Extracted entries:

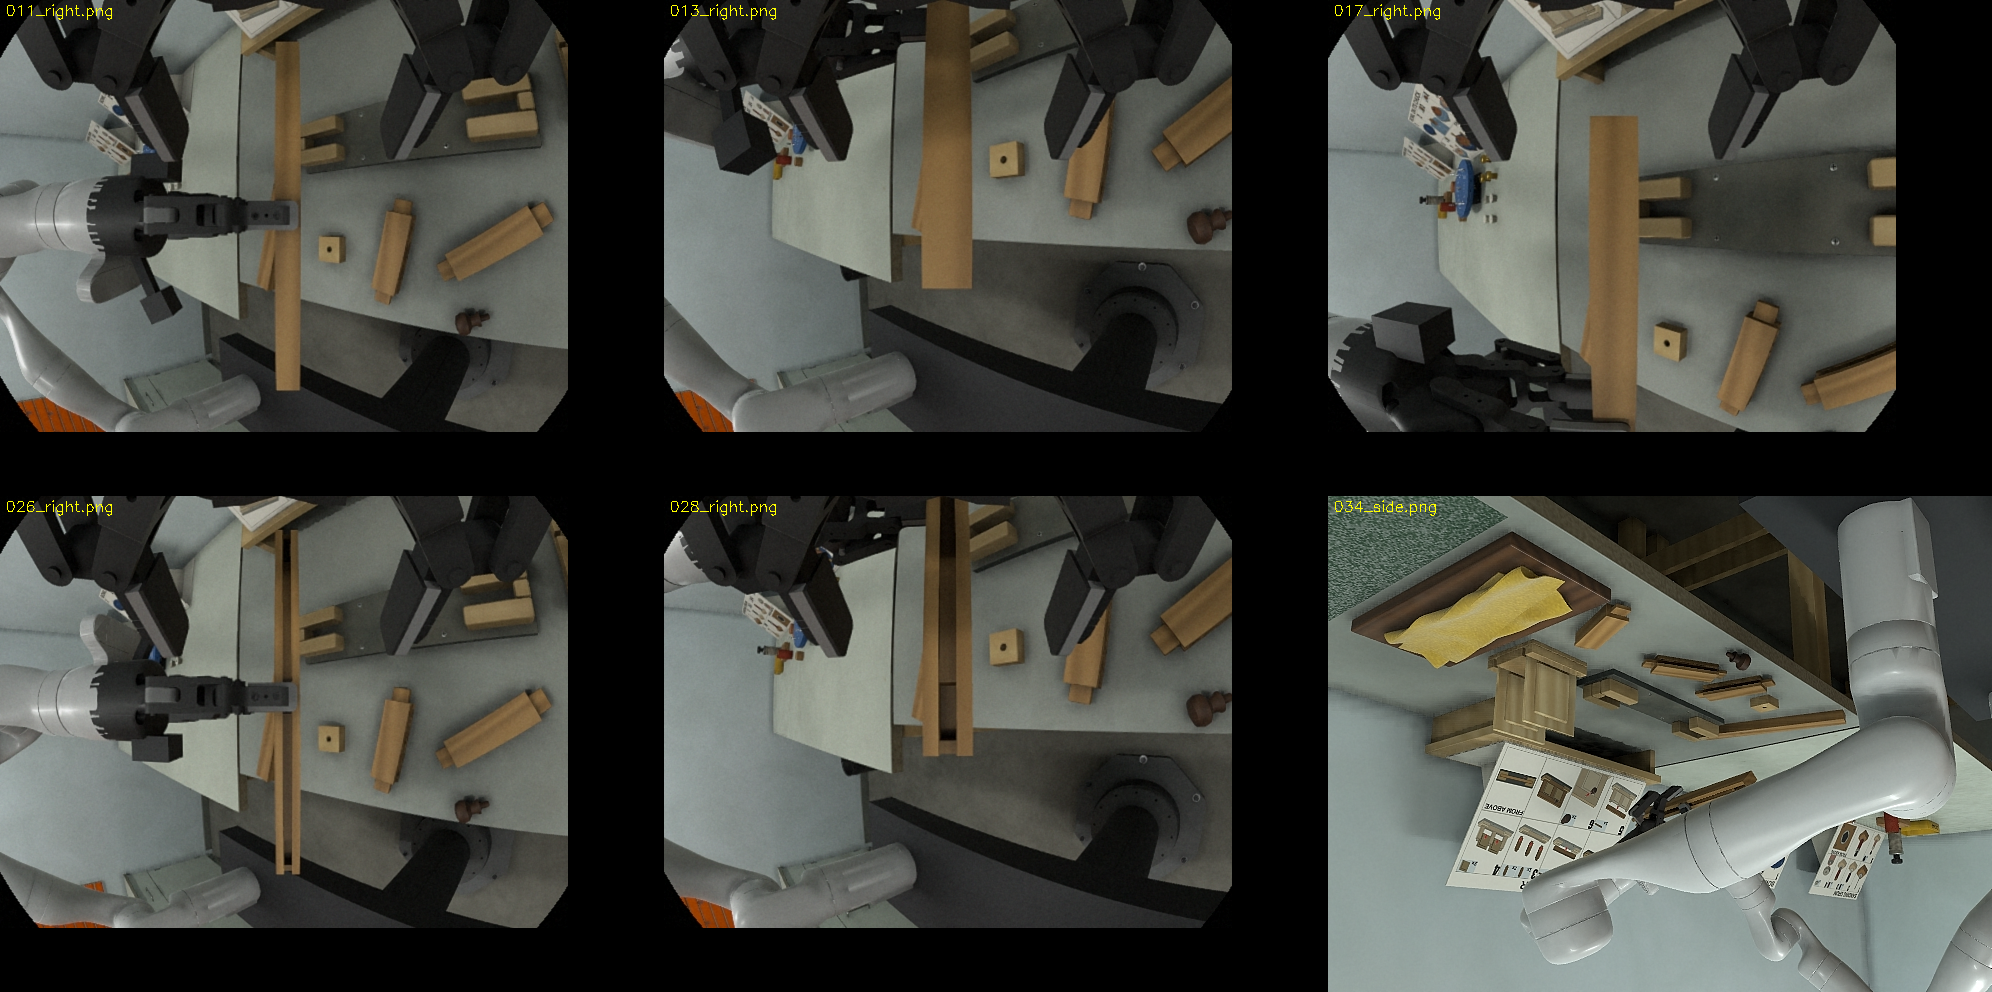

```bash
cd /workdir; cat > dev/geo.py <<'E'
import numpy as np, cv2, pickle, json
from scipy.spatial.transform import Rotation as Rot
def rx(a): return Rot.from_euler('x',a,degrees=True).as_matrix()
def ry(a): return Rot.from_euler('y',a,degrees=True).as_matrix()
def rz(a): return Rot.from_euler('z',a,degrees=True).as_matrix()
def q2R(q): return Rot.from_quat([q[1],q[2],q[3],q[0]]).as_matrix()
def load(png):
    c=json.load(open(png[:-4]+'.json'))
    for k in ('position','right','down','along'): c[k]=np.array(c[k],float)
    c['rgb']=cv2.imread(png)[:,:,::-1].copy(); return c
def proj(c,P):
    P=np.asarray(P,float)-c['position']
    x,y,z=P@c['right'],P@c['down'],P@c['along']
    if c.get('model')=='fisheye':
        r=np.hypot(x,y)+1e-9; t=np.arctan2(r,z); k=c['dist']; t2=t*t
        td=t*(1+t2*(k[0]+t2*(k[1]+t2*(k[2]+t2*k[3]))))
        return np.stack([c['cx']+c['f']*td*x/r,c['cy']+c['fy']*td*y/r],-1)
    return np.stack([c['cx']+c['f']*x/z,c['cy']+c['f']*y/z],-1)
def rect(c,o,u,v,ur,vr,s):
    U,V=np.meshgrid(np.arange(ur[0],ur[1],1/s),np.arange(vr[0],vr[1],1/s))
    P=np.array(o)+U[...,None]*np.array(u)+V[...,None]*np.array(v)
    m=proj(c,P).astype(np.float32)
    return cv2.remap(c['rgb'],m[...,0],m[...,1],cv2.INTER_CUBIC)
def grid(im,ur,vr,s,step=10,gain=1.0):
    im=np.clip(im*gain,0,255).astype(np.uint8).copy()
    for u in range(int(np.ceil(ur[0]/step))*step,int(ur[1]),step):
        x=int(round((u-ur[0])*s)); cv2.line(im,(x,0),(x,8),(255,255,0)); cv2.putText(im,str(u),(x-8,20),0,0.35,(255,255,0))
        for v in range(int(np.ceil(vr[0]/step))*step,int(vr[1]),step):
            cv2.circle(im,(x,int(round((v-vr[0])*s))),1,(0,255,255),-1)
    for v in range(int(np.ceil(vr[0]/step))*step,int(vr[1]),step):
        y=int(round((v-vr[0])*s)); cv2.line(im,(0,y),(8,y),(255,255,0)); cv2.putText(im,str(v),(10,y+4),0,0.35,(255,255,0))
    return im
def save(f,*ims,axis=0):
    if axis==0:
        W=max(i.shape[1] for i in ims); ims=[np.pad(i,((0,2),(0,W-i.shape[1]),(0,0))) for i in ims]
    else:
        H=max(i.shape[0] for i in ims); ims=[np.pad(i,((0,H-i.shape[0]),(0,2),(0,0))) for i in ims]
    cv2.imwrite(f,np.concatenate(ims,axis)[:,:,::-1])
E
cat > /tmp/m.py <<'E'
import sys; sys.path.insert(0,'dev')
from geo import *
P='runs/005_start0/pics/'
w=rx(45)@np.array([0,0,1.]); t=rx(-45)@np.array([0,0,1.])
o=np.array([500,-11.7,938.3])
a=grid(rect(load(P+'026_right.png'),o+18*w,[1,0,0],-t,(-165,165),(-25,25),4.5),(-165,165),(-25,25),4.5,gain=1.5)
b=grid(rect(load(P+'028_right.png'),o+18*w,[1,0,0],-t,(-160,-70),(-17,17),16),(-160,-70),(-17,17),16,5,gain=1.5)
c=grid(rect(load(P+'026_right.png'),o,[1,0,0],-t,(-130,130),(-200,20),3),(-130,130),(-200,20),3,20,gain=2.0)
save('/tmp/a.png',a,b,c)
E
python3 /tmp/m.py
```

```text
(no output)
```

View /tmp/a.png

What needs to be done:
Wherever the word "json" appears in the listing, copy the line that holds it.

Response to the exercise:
import numpy as np, cv2, pickle, json
    c=json.load(open(png[:-4]+'.json'))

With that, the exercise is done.